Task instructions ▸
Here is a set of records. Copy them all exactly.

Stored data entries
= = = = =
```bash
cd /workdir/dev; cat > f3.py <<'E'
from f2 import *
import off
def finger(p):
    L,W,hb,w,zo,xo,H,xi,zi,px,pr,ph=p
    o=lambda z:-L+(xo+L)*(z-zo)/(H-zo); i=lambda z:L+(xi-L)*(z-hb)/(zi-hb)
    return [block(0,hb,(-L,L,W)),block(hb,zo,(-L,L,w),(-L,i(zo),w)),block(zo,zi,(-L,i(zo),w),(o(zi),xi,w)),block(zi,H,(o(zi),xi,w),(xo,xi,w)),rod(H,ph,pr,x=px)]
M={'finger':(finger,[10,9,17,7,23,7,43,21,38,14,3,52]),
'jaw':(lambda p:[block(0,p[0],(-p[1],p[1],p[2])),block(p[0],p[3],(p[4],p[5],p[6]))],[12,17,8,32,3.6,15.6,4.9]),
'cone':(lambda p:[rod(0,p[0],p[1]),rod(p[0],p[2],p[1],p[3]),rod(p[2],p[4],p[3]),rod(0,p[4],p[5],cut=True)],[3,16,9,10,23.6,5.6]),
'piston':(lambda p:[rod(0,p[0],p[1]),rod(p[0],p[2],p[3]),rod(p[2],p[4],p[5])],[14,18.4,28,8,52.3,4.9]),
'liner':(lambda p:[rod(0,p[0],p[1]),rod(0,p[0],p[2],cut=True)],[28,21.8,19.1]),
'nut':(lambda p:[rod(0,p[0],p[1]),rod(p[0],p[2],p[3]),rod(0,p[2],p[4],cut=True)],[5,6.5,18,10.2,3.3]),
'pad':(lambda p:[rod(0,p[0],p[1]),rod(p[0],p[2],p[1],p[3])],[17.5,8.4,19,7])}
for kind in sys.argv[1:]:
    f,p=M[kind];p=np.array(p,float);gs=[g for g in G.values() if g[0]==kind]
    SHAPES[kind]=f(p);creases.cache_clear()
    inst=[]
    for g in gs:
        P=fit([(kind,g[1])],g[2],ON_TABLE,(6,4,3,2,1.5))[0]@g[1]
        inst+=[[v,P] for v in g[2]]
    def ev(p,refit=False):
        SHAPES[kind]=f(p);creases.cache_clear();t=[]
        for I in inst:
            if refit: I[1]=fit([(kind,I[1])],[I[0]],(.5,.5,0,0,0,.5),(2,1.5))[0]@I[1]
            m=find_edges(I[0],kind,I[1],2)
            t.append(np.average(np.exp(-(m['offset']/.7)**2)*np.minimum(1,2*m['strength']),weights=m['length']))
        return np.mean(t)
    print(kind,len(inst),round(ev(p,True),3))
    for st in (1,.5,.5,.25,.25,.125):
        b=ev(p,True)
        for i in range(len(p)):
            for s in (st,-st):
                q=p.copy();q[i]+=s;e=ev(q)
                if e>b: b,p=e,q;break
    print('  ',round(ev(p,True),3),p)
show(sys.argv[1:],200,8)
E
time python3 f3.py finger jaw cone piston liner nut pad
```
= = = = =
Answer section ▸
```bash
cd /workdir/dev; cat > f3.py <<'E'
from f2 import *
import off
def finger(p):
    L,W,hb,w,zo,xo,H,xi,zi,px,pr,ph=p
    o=lambda z:-L+(xo+L)*(z-zo)/(H-zo); i=lambda z:L+(xi-L)*(z-hb)/(zi-hb)
    return [block(0,hb,(-L,L,W)),block(hb,zo,(-L,L,w),(-L,i(zo),w)),block(zo,zi,(-L,i(zo),w),(o(zi),xi,w)),block(zi,H,(o(zi),xi,w),(xo,xi,w)),rod(H,ph,pr,x=px)]
M={'finger':(finger,[10,9,17,7,23,7,43,21,38,14,3,52]),
'jaw':(lambda p:[block(0,p[0],(-p[1],p[1],p[2])),block(p[0],p[3],(p[4],p[5],p[6]))],[12,17,8,32,3.6,15.6,4.9]),
'cone':(lambda p:[rod(0,p[0],p[1]),rod(p[0],p[2],p[1],p[3]),rod(p[2],p[4],p[3]),rod(0,p[4],p[5],cut=True)],[3,16,9,10,23.6,5.6]),
'piston':(lambda p:[rod(0,p[0],p[1]),rod(p[0],p[2],p[3]),rod(p[2],p[4],p[5])],[14,18.4,28,8,52.3,4.9]),
'liner':(lambda p:[rod(0,p[0],p[1]),rod(0,p[0],p[2],cut=True)],[28,21.8,19.1]),
'nut':(lambda p:[rod(0,p[0],p[1]),rod(p[0],p[2],p[3]),rod(0,p[2],p[4],cut=True)],[5,6.5,18,10.2,3.3]),
'pad':(lambda p:[rod(0,p[0],p[1]),rod(p[0],p[2],p[1],p[3])],[17.5,8.4,19,7])}
for kind in sys.argv[1:]:
    f,p=M[kind];p=np.array(p,float);gs=[g for g in G.values() if g[0]==kind]
    SHAPES[kind]=f(p);creases.cache_clear()
    inst=[]
    for g in gs:
        P=fit([(kind,g[1])],g[2],ON_TABLE,(6,4,3,2,1.5))[0]@g[1]
        inst+=[[v,P] for v in g[2]]
    def ev(p,refit=False):
        SHAPES[kind]=f(p);creases.cache_clear();t=[]
        for I in inst:
            if refit: I[1]=fit([(kind,I[1])],[I[0]],(.5,.5,0,0,0,.5),(2,1.5))[0]@I[1]
            m=find_edges(I[0],kind,I[1],2)
            t.append(np.average(np.exp(-(m['offset']/.7)**2)*np.minimum(1,2*m['strength']),weights=m['length']))
        return np.mean(t)
    print(kind,len(inst),round(ev(p,True),3))
    for st in (1,.5,.5,.25,.25,.125):
        b=ev(p,True)
        for i in range(len(p)):
            for s in (st,-st):
                q=p.copy();q[i]+=s;e=ev(q)
                if e>b: b,p=e,q;break
    print('  ',round(ev(p,True),3),p)
show(sys.argv[1:],200,8)
E
time python3 f3.py finger jaw cone piston liner nut pad
```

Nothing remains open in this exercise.